L'exil est inséparable du métier de footballeur, à tout le moins dans les jeunes années du joueur : l'un d'eux nous faisait il y a quelques années la remarque que le déracinement commence «quand tu ne dors pas dans ton lit», et une écrasante majorité de ceux qui sont en formation, dans l'Hexagone ou ailleurs, vivent dès 11 ans dans un centre où ils apprennent leur métier, ne rentrant chez eux que pour les week-ends. Reste qu'historiquement, le football a fait la trace : aucune activité humaine n'a été autant affectée par l'effacement des frontières et la libre circulation des personnes que le ballon rond, lui-même se vivant comme une sorte d'avant-garde - les compétences priment sur tout, à commencer par le passeport - mettant sur un pied d'égalité les citoyens de tous les pays.

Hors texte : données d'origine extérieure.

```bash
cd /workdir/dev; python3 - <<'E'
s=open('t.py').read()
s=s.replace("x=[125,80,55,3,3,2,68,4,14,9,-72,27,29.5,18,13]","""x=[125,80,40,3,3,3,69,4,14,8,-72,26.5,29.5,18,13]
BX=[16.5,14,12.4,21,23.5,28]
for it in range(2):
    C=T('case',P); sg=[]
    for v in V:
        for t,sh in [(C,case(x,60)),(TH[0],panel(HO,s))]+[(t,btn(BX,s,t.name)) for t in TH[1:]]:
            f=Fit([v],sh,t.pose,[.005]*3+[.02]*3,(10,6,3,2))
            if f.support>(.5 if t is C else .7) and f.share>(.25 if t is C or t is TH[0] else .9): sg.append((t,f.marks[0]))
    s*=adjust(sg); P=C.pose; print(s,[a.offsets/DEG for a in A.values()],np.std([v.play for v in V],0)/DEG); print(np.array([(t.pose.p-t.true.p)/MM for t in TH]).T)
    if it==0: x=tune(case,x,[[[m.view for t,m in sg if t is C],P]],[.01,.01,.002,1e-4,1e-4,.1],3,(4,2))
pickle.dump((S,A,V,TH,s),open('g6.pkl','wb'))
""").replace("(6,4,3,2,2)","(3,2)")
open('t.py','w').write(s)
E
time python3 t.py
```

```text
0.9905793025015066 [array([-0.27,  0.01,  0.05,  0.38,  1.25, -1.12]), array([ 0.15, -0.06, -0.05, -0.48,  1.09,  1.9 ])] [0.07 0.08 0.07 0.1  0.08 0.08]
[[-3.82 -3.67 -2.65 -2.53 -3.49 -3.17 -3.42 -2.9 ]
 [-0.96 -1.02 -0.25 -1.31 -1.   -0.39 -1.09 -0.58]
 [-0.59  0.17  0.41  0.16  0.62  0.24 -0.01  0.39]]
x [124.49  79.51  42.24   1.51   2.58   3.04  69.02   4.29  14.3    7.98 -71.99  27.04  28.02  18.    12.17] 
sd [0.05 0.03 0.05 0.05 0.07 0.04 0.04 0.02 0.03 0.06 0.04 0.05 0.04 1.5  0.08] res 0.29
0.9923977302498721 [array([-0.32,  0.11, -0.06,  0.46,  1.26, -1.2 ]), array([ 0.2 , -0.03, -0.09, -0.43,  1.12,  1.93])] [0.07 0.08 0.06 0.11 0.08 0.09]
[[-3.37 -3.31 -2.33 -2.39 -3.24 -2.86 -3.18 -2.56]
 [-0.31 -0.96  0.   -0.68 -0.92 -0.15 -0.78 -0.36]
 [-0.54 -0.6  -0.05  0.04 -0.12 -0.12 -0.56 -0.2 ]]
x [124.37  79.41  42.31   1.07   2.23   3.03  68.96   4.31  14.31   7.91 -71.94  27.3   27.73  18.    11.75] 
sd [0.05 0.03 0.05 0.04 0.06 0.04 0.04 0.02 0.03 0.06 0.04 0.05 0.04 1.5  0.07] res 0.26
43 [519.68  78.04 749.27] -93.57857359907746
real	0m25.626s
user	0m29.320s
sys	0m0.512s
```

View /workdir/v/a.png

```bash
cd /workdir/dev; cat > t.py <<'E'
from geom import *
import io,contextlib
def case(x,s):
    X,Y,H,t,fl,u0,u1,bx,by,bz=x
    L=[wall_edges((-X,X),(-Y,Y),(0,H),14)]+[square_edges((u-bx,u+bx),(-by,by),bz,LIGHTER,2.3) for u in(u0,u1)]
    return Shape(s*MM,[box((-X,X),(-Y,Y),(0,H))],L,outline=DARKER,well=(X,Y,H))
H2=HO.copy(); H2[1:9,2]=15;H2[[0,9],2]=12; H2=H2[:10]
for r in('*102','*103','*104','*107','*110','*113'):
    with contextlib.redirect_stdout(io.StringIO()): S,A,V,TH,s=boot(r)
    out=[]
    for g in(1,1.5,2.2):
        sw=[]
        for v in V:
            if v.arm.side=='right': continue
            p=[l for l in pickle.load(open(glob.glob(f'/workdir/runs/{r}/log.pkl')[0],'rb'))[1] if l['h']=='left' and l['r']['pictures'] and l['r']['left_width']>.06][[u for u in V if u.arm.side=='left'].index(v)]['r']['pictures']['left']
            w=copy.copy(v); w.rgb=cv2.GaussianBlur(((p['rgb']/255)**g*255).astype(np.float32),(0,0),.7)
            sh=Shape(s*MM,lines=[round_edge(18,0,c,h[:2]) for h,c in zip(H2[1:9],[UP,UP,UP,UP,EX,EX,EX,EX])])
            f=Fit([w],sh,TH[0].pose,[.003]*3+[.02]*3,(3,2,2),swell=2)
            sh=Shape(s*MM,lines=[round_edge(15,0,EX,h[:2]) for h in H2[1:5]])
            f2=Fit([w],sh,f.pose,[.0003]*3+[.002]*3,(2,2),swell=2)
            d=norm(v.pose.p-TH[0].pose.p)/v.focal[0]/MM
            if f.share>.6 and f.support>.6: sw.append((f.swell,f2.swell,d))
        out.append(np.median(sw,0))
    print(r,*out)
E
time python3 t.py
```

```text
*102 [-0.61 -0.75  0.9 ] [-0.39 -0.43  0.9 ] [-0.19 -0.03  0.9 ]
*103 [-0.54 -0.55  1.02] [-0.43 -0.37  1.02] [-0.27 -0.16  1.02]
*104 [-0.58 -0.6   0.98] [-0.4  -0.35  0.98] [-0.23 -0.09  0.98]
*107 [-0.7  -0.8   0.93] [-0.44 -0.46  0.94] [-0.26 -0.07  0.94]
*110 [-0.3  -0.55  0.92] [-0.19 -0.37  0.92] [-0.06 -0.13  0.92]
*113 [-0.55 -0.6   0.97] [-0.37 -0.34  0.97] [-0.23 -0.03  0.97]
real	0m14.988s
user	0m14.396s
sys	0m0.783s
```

Deux joueurs du Racing Club de Strasbourg, l'attaquant sud-africain Lebo Mothiba (22 ans), né à Johannesburg, et le défenseur serbe Stefan Mitrovic (28 ans), qui a vu le jour à Belgrade et qui s'est vu remettre le brassard de capitaine de l'équipe alsacienne alors qu'il n'était pas arrivé en France depuis un mois (ce qui confine au tour de force), se sont longuement racontés sur leur parcours et ils éclairent un point important : il y a autant d'histoires et de ressentis qu'il y a de joueurs ayant franchi ce cap de l'exil. Pour autant, il y a aussi des points communs, et ceux-ci ne sont en aucun cas réductibles au football : une forme d'effacement (on vous voit par la force des choses comme un professionnel avant de voir l'homme), une force de caractère particulière et une capacité exacerbée à comprendre et donner très vite ce que les autres attendent de vous.
Huitième au classement de Ligue 1, le Racing Club de Strasbourg se déplacera sur la pelouse du Stade de Reims samedi soir pour le compte de la 18e journée. En hommage aux victimes de l'attentat de mardi, les joueurs alsaciens porteront un maillot distinctif, et sans publicité.